You can also use a Jupyter notebook or any other Python interpreter to experiment with the simple code in the Package overview section of the documentation.

Many good online resources exist for getting started with scientific Python.

3 clause BSD.

pvlib-python is compatible with Python versions 2.7, 3.3, 3.4, 3.5 and Pandas versions 0.13.1 through 0.18. Note that our Numba-accelerated solar position algorithms have more specific version requirements that will be resolved by the Numba installer.

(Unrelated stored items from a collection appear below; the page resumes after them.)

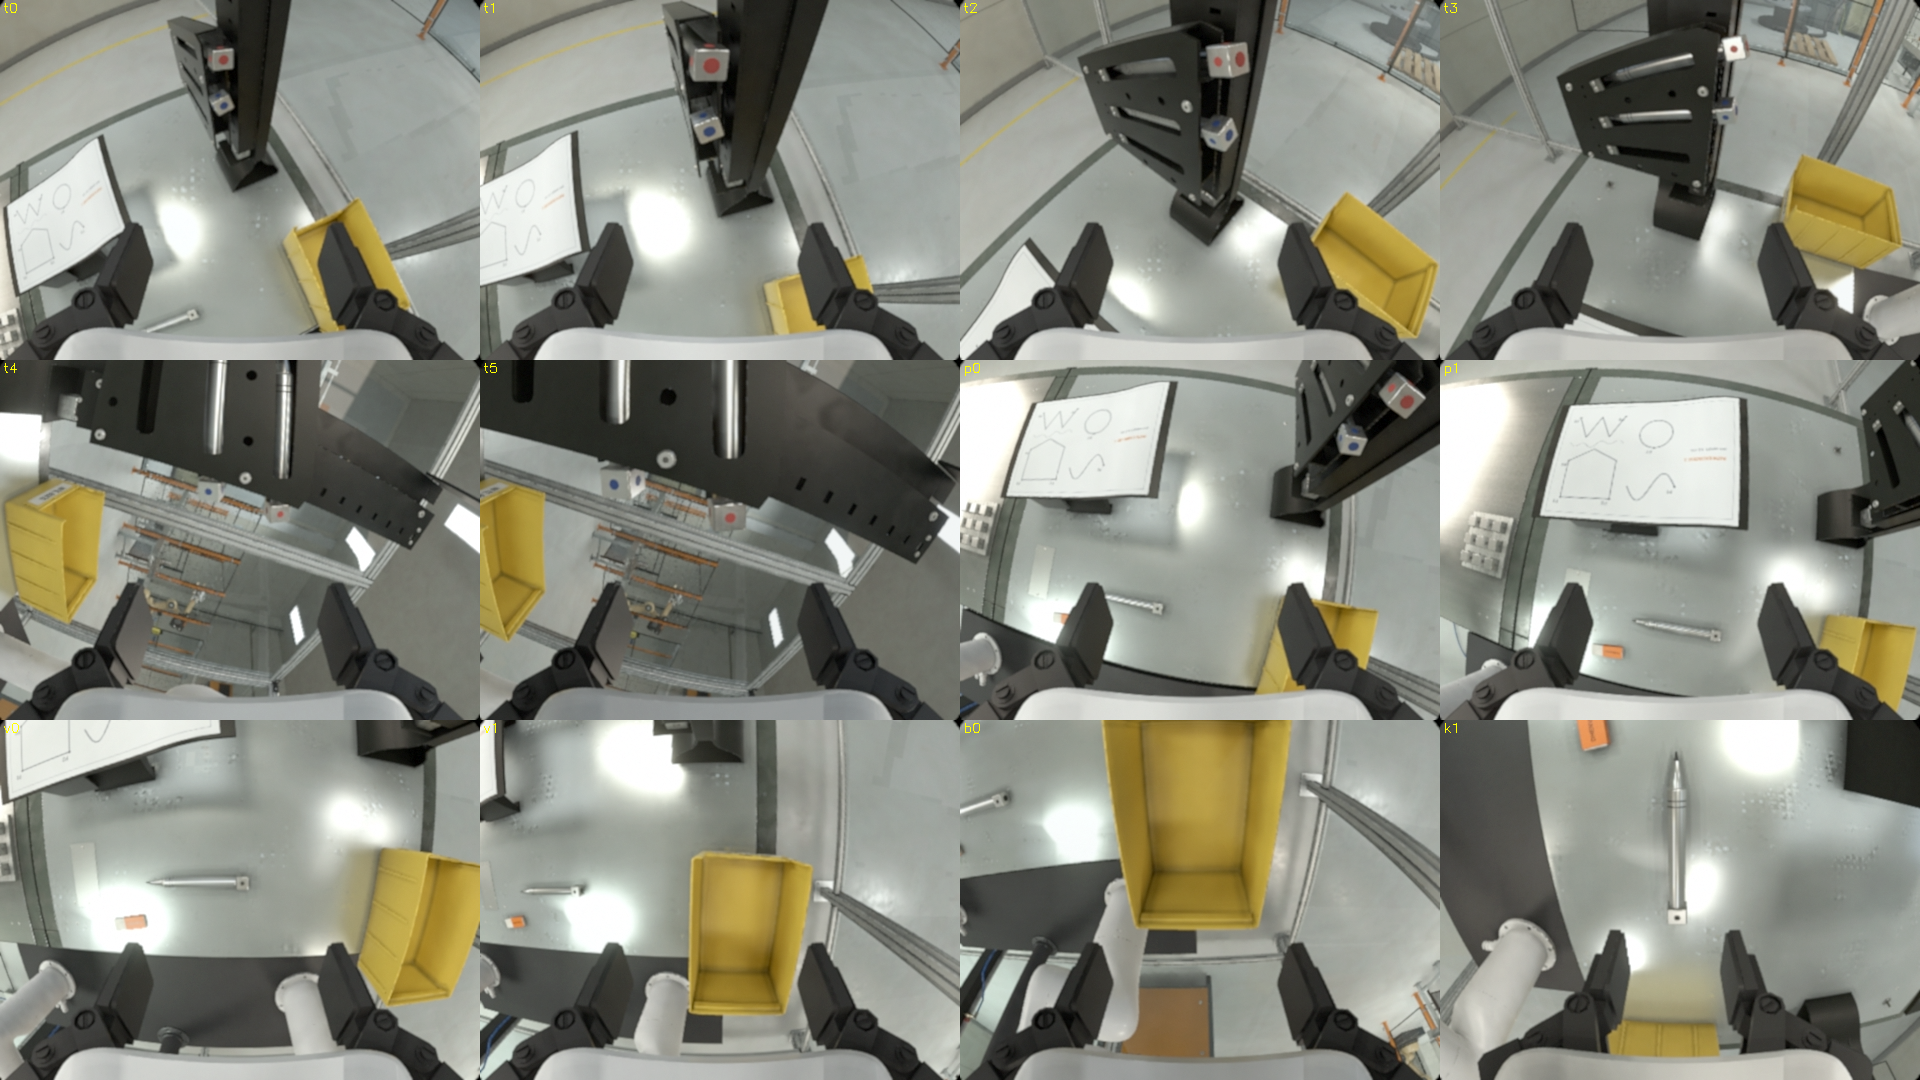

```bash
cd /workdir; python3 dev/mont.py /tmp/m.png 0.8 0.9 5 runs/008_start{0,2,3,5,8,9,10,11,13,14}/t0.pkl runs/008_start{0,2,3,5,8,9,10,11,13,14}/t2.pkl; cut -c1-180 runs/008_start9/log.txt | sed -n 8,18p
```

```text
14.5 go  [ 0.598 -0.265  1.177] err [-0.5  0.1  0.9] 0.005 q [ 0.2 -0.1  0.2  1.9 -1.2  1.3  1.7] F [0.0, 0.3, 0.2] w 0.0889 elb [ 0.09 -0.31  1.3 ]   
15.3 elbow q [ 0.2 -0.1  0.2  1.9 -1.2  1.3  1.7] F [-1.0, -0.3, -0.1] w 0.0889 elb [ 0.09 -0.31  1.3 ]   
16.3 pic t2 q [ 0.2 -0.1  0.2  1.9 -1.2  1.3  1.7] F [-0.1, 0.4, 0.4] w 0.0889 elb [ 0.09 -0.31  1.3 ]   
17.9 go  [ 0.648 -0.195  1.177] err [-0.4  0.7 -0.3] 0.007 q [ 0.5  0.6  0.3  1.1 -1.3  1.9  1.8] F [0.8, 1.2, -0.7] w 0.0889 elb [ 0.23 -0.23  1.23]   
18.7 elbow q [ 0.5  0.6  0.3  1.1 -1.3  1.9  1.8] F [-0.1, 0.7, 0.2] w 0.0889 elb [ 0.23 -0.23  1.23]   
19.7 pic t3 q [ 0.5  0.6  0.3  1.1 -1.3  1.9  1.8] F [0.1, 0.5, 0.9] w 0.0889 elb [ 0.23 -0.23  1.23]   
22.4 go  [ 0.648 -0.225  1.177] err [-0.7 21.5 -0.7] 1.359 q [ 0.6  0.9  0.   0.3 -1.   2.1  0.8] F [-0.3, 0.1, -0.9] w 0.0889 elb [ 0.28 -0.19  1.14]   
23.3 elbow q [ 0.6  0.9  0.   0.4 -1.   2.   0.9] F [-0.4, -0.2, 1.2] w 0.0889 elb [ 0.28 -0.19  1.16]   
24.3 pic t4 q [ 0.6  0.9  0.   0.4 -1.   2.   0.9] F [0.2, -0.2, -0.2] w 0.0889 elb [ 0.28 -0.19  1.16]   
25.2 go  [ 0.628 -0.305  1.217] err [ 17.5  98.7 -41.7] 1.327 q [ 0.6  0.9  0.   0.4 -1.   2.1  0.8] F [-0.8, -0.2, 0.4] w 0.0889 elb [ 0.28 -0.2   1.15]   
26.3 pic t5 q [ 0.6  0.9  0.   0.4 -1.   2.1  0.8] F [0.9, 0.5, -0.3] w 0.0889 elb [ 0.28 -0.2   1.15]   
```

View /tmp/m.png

For Linux + Python 3 users: Continuum's Python 3.x SciPy conda package is not compiled properly and has a few bugs related to complex arithmetic. The most common place for these bugs to show up when using pvlib-python is in calculating IV curve parameters using the singlediode function. We reported the issue to Continuum and are waiting for it to be fixed. In the meantime, you can compile your own SciPy distribution, or you can use this trick on Python 3.3 and 3.4 (not 3.5): Downgrade your NumPy to 1.8 and SciPy to 0.14, then install whatever version of pandas you want but without dependencies. The conda commands for this are:

conda install numpy=1.8 scipy=0.14
conda install pandas --no-deps

For Windows + Python 2.7 users: Continuum's Python 2.7 SciPy 0.16.1 and 0.17.0 packages are not compiled properly and will crash your Python interpreter if you use our Linke turbidity lookup function. See Anaconda issue 650 for more.

Testing can easily be accomplished by running nosetests on the pvlib directory:

nosetests -v pvlib

Unit test code should be placed in the corresponding test module in the pvlib/test directory. Use pip or conda to install nose. Developers must include comprehensive tests for any additions or modifications to pvlib.